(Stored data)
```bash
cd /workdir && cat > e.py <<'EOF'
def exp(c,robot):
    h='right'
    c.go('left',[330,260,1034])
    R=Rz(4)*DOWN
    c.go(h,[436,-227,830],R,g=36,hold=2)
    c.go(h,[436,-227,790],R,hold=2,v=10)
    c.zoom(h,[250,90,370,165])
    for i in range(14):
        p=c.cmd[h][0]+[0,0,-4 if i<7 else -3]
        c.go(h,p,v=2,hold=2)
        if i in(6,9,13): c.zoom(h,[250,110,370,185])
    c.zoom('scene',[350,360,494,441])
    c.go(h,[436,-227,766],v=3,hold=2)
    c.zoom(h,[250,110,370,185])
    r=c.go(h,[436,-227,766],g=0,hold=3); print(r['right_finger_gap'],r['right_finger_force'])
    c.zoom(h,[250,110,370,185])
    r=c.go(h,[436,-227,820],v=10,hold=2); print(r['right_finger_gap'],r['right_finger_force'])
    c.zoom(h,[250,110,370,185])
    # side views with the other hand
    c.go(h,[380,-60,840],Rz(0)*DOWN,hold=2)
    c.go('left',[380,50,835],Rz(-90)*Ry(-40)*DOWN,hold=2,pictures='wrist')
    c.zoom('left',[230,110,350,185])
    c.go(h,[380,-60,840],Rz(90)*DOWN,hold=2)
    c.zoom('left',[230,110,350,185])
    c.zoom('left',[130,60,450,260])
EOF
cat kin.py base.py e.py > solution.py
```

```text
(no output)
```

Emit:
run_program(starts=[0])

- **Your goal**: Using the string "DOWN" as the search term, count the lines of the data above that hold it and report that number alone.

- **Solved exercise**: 4